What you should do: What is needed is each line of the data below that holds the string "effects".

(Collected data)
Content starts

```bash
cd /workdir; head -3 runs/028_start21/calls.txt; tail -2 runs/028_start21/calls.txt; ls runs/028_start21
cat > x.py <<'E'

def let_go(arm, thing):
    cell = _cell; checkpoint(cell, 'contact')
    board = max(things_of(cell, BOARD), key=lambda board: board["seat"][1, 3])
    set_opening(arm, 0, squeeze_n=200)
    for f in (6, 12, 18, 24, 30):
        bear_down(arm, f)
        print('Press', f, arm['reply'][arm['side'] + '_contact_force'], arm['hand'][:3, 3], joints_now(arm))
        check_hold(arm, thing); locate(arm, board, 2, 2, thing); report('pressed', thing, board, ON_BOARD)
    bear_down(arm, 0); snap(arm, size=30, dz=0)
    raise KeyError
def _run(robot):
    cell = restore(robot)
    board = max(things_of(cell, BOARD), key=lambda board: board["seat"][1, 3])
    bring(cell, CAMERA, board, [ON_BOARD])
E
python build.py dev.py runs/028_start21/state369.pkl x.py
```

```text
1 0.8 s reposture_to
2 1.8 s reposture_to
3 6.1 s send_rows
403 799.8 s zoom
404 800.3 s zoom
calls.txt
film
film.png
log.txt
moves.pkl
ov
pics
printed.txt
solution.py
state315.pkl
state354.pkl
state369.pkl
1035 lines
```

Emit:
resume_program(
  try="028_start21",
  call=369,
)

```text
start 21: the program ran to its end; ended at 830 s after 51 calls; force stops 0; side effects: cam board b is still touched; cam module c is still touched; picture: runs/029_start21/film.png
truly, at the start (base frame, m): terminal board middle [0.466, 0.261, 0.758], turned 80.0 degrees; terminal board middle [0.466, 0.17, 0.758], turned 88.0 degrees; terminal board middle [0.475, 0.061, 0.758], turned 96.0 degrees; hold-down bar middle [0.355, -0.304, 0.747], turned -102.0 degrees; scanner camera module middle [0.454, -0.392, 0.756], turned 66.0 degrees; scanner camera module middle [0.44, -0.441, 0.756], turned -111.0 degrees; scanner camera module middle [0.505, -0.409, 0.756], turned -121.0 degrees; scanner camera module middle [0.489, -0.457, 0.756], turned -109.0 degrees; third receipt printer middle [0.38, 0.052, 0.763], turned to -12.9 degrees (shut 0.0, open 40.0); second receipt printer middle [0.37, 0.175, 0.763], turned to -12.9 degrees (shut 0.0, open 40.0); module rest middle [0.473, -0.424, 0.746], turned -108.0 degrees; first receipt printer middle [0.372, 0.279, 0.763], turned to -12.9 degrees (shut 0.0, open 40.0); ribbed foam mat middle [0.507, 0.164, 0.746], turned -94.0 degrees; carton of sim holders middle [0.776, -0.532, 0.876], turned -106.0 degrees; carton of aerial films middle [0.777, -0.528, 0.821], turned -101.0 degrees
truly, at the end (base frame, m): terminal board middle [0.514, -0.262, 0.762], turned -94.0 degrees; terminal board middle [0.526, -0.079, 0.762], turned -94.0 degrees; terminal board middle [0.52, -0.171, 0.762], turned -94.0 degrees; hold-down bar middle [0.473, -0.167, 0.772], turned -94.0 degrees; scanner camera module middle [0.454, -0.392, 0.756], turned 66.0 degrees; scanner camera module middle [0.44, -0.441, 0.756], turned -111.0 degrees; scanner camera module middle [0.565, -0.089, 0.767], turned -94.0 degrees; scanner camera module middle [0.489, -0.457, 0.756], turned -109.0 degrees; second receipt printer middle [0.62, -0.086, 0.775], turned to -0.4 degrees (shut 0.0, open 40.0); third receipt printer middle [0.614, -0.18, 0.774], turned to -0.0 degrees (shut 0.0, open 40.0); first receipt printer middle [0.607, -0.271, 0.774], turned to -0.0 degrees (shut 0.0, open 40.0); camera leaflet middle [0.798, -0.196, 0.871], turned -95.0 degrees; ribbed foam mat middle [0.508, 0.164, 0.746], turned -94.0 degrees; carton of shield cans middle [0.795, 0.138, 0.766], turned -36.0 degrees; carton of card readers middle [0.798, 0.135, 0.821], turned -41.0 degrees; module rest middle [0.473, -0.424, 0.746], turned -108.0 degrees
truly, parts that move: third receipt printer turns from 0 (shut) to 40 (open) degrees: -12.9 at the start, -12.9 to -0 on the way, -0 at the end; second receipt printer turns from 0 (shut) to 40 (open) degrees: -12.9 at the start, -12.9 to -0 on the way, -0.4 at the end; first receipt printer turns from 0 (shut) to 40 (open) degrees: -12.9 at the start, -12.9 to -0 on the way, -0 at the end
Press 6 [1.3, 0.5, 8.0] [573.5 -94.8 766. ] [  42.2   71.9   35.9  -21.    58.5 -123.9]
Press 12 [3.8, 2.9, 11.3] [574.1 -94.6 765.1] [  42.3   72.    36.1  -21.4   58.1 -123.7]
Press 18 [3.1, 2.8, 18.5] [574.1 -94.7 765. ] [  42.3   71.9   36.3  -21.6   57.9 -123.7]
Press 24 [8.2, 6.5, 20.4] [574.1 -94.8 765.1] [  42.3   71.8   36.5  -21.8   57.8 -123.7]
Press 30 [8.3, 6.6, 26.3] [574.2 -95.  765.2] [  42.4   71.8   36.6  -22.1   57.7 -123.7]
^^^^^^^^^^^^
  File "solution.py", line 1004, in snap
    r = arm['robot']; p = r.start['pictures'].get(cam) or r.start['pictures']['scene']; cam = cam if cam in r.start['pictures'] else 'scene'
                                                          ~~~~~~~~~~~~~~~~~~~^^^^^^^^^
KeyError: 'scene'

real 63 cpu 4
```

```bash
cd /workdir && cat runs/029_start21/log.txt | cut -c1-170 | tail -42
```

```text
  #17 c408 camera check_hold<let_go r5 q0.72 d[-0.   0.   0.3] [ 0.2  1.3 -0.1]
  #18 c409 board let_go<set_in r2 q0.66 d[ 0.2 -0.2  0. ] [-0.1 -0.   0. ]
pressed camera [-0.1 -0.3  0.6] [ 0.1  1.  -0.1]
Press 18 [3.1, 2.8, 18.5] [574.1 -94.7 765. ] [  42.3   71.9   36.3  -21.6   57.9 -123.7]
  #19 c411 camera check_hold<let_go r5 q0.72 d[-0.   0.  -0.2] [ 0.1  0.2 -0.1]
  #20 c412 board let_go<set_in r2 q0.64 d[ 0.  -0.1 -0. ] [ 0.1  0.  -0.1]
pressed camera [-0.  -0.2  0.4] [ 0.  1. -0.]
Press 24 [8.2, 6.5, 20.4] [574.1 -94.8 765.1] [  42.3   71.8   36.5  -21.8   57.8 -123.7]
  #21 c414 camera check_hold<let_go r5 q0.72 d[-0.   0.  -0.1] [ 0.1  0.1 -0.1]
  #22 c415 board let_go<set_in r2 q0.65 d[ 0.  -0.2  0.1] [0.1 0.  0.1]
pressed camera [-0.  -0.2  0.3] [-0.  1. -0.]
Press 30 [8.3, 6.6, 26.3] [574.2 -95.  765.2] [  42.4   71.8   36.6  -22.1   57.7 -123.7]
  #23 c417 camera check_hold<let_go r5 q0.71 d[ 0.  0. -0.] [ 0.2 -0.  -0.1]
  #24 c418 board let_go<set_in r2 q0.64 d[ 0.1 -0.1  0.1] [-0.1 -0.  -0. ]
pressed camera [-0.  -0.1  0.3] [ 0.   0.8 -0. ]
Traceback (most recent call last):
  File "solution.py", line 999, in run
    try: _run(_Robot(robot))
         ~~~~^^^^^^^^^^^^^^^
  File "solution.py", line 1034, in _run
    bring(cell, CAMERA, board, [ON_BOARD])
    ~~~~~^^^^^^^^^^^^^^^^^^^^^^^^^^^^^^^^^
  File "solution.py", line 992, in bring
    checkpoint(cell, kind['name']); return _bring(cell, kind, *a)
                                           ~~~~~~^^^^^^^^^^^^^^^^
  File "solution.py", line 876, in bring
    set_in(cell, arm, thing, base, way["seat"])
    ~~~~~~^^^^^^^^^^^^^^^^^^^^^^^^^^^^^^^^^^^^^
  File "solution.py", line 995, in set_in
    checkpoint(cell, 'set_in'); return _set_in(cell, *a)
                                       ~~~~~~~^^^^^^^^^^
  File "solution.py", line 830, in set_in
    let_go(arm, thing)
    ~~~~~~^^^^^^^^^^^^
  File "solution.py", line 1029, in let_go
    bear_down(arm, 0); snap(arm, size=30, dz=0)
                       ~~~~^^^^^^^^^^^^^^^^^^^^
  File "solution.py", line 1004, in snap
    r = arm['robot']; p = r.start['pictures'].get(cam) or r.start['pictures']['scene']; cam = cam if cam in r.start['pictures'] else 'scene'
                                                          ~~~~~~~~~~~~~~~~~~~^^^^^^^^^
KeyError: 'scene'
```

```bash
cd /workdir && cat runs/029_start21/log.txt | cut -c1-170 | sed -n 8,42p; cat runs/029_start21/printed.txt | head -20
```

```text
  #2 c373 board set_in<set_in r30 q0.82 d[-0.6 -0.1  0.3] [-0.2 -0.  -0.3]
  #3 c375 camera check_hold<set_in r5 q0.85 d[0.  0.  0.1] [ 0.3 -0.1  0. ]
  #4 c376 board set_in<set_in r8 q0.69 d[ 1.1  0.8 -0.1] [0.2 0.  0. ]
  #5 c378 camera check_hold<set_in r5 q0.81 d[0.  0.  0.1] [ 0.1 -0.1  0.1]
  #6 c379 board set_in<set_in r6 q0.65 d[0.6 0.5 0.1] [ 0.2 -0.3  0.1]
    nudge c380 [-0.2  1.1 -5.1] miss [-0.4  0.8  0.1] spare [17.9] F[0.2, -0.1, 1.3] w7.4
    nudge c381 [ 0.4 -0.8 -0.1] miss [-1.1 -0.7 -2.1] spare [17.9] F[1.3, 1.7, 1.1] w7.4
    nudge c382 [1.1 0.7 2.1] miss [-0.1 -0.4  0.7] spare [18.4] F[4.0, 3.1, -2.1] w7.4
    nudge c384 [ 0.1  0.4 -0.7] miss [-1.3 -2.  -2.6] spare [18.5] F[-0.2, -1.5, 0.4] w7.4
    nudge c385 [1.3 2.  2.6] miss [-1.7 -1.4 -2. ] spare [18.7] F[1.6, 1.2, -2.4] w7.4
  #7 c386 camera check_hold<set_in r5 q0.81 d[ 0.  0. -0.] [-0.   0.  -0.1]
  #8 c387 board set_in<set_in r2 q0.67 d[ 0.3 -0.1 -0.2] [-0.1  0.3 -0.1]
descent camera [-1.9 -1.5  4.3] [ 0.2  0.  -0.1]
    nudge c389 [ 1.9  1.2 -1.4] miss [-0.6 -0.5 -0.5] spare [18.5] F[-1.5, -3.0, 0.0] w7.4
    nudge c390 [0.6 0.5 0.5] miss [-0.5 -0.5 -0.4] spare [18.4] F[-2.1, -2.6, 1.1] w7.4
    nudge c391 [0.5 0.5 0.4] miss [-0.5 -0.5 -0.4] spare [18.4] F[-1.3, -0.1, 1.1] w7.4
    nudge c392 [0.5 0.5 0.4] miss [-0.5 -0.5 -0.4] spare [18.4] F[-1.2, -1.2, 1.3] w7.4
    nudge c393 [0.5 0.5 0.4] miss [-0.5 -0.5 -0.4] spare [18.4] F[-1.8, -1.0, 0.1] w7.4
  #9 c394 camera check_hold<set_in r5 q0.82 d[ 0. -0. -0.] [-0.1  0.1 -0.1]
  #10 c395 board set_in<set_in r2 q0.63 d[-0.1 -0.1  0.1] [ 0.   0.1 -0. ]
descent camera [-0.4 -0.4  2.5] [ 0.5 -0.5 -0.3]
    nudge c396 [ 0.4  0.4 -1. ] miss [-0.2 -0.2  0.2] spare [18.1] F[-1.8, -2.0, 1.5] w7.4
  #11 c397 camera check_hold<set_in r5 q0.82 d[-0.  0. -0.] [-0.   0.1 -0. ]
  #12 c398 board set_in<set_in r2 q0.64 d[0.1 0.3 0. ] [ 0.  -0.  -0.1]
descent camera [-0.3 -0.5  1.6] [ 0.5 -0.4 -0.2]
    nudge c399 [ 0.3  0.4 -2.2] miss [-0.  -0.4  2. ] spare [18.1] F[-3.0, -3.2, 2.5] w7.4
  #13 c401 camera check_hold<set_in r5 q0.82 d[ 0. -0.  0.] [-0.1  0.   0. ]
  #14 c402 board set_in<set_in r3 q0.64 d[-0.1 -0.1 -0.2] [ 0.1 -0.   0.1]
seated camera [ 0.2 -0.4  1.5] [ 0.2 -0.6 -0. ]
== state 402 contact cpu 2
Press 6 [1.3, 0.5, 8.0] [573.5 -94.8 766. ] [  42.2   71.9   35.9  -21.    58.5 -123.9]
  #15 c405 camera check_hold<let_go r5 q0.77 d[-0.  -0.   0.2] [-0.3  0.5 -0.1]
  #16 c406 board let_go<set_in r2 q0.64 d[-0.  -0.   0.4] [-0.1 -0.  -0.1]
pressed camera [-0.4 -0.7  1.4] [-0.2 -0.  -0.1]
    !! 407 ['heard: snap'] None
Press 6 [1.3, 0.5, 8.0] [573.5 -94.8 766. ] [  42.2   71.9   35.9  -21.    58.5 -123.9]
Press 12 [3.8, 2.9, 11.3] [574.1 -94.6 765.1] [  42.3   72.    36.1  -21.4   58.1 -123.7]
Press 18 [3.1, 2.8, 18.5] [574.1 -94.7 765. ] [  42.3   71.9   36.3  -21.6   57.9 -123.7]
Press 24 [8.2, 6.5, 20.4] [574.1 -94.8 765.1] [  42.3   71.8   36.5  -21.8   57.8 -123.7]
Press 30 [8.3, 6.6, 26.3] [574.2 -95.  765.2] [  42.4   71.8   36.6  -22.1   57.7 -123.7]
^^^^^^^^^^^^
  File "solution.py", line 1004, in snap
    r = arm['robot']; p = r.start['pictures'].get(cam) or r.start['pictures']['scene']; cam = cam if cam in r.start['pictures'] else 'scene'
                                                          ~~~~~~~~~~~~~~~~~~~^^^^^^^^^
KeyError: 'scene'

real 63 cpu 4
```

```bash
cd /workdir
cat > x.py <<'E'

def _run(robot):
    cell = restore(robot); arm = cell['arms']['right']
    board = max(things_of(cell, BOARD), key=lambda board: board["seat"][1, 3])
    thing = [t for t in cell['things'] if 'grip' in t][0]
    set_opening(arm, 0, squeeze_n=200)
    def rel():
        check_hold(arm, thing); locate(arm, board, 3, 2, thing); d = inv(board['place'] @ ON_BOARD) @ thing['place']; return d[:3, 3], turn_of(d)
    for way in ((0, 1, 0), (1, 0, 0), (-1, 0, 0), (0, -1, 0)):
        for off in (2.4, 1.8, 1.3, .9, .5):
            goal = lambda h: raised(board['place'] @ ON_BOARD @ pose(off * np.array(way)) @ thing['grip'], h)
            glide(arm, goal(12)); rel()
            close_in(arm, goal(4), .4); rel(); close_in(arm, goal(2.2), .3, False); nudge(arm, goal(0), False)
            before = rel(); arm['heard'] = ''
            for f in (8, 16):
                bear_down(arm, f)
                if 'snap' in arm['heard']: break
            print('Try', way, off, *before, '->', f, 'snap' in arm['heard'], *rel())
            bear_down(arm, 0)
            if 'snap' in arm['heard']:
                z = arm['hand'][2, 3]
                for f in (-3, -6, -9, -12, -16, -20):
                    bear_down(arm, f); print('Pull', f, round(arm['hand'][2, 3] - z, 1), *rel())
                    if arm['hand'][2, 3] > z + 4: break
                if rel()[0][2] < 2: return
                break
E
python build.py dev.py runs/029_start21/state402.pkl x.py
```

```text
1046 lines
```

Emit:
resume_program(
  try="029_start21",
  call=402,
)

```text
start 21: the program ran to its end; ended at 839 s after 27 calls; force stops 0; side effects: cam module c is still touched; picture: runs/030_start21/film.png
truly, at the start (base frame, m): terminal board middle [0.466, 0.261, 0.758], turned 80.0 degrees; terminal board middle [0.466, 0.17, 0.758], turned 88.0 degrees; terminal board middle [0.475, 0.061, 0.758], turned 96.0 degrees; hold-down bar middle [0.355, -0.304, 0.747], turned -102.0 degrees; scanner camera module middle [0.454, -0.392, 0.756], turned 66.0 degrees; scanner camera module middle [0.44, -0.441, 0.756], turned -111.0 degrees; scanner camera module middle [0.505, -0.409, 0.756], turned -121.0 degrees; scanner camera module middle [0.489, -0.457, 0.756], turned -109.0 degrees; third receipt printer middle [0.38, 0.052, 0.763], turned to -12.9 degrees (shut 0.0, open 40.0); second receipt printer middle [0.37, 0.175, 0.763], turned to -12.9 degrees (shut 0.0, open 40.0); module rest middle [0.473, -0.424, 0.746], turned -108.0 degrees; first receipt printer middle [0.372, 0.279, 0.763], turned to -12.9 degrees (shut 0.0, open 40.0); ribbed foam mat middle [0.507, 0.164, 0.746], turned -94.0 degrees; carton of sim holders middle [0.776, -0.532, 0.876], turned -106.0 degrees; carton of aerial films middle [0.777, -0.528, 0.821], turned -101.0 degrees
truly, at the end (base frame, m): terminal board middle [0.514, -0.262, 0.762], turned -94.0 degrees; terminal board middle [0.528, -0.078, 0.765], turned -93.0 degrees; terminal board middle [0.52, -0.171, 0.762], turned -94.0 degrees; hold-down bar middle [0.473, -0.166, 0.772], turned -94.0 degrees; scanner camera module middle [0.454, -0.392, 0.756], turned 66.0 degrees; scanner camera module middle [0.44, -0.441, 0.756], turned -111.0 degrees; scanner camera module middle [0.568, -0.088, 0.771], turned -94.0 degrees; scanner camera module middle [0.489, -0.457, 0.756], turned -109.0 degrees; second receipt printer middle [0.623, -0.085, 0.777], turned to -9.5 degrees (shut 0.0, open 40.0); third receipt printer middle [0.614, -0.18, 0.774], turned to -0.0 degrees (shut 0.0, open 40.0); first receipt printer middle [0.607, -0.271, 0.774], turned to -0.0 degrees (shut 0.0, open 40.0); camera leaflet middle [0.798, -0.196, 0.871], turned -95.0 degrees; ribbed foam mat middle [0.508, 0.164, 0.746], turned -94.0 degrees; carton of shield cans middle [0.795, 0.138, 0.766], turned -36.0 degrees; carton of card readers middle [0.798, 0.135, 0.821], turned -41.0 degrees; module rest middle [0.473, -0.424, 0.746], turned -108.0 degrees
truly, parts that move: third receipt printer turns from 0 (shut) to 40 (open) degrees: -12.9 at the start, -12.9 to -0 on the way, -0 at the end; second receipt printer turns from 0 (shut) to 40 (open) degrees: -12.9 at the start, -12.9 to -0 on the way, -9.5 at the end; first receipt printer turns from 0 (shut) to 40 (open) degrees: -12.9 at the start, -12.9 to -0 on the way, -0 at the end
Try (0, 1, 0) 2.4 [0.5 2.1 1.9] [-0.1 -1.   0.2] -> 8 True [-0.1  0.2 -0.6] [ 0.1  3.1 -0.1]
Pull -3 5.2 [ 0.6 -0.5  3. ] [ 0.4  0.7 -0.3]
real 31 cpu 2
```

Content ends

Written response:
start 21: the program ran to its end; ended at 830 s after 51 calls; force stops 0; side effects: cam board b is still touched; cam module c is still touched; picture: runs/029_start21/film.png
start 21: the program ran to its end; ended at 839 s after 27 calls; force stops 0; side effects: cam module c is still touched; picture: runs/030_start21/film.png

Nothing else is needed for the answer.